Páginas

terça-feira, 20 de fevereiro de 2024

"Descripção da Cidade do Nome de Deos na China": 2ª parte

Forte de Santiago
No tocante às fortificações, tem esta cidade logo na entrada da barra um forte que chamam o Forte de Santiago (início da construção em 1616), que tem cento e cinquenta paços de comprido e cinquenta e cinco de largo, com que faz uma formosa plataforma, que fica alevantada do mar cinco braças, com um muro fundado em vinte e oito palmos de largo e acabado em dezassete; e esta dita altura é até (a)os parapeitos, que levantam só três palmos da dita plataforma, com que não podem guardar a gente nem artilharia, fazendo conta de lhe porem cestões na ocasião de briga. Está no meio desta praça uma cisterna, aberta no côncavo da rocha, capaz de (acomodar) três mil pipas de água, de que tem a maior parte. As casas que lhe ficam nas costas, pela banda de terra, são bastantes para alojar um capitão com sessenta homens, e aqui por baixo do chão estão casas de munições e mantimentos. Na entrada que tem pela banda da varela está uma casa de quatro águas, grande e formosa. E tem esta praça outra que lhe fica por cima, pegada com ela, a que se tolhe por quinze degraus, onde também está artilharia, e numa e noutra (fortaleza) é grossa (a artilharia). E no andar de cima estão as ditas casas de gasalhado para capitão e soldados. Deste forte que está na praia fica lançada uma cortina de muro (até) ao alto do monte (Penha), que acaba em uma casa, onde, quando aqui vivia o capitão-geral, fazia corpo de guarda.

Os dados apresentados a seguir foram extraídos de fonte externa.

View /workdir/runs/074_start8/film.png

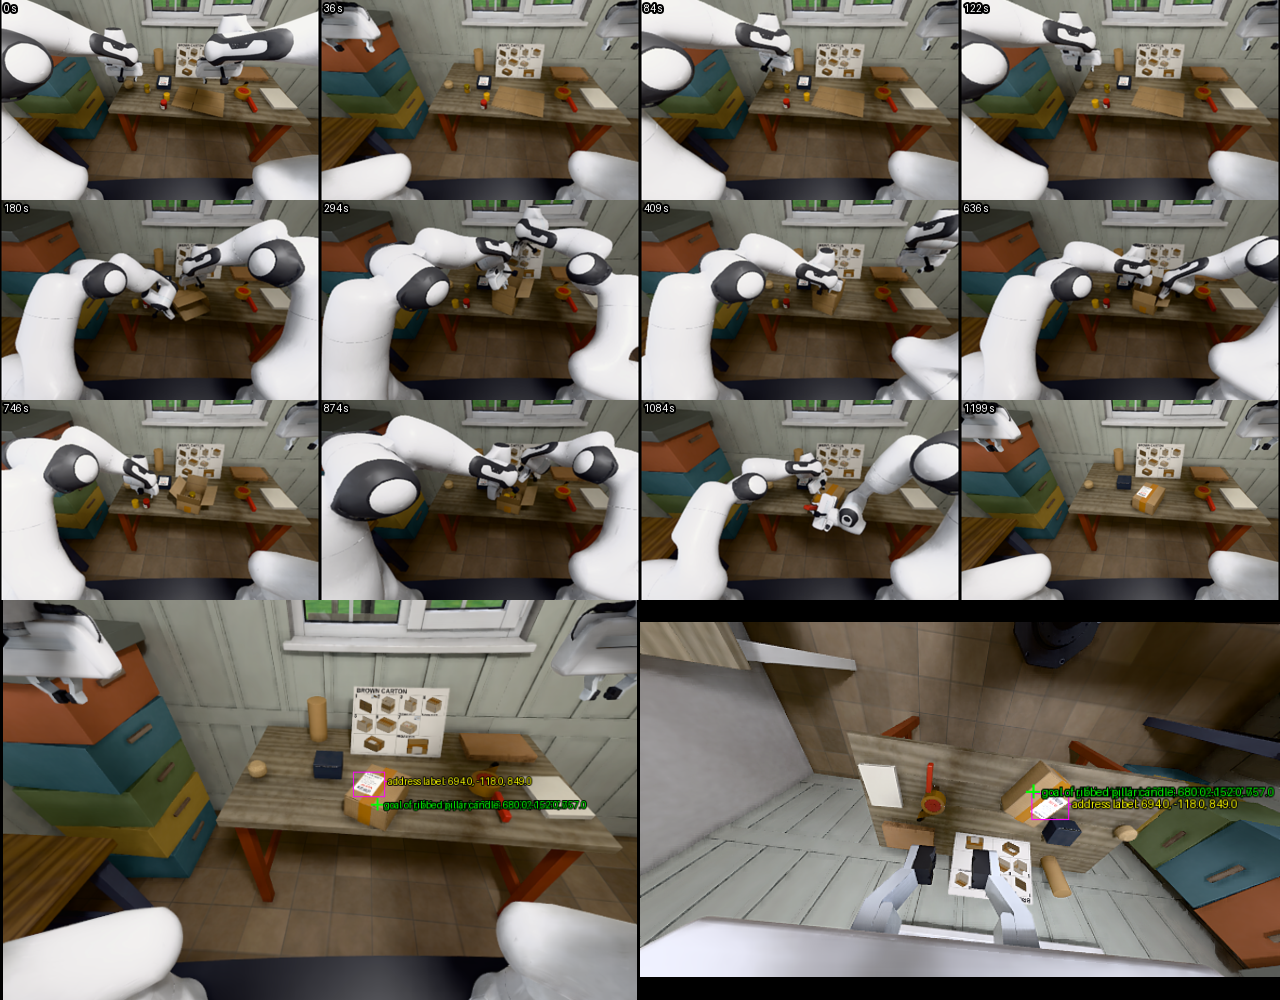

Baluarte de Nossa Senhora do Bom Parto 
O outro baluarte é de Nossa Senhora do Bom Parto (junto à linha de água no sopé da Colina da Penha - muralha ainda existe na residência oficial do cônsul de Portugal em Macau)), um baluarte pequeno, em forma de triângulo, capaz de jogar dez ou doze peças de artilharia, de que tem seis, convém a saber: uma colubrina de metal de vinte libras, um canhão de metal de trinta (libras), uma meia colubrina de dez (libras), dois terços de canhão de dezoito libras, tudo de metal e (com) pelouros de ferro, e uma peça de ferro de oito libras, de pelouro de ferro.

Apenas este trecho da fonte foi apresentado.